Is the Classical World an Illusion?
摘要
Many physicists understand quantum mechanics as a theory that ushers in a showdown with respect to the understanding of reality offered by classical physics. These people point to quantum mechanical concepts like ‘quantum state’, ‘entanglement’, and ‘decoherence’, which they think truly represent reality very different from the one subscribed to in classical physics and everyday life. The chapter begins with a presentation of what these various concepts mean and of how the relatively new concept ‘decoherence’ is thought to stand for the dynamics which can account for the quantum–classical transition. Some claim based on a particular interpretation of decoherence, that the classical world—and thereby the manifest image—is a mere illusionary appearance.
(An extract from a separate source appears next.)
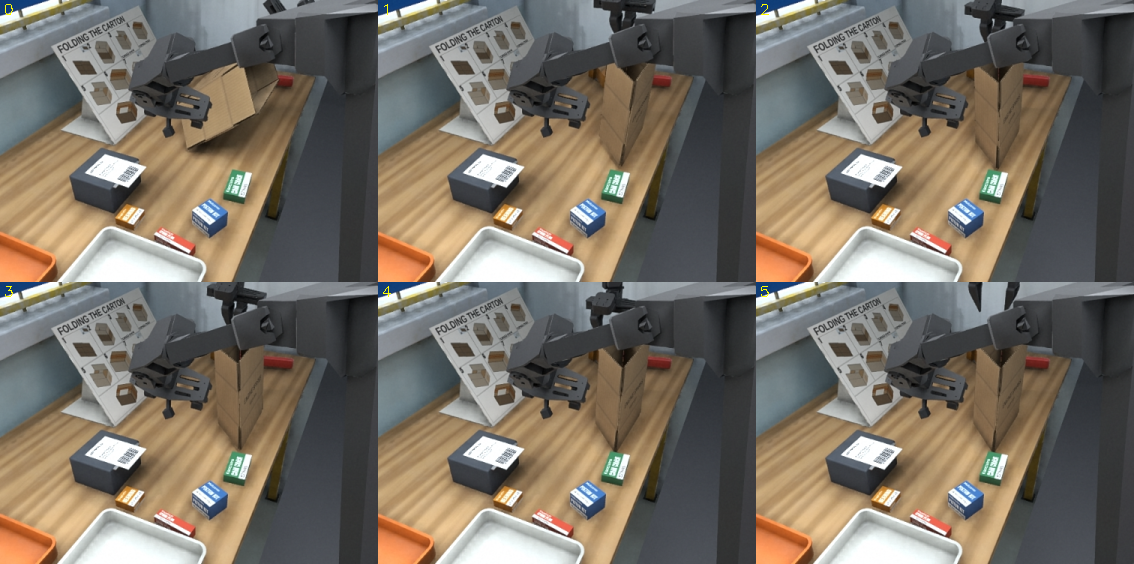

Where Bohr saw quantum mechanics as a theory concerned with atomic entities as they appear to us, many contemporary physicists believe that quantum mechanics represents the world as it is in itself. The chapter discusses both views in detail and then argues that any viable ontology must also account for the existence of alleged simulacra as parts of reality. How the macroscopic world appears to us is also a fact of the world which quantum mechanics cannot explain, and which cannot be ignored if the scientific image should be a complete representation. Quantum mechanics cannot account for qualitative appearances (neither dependently nor independently of human consciousness) or the nature of consciousness as such. This excludes it from representing the whole reality.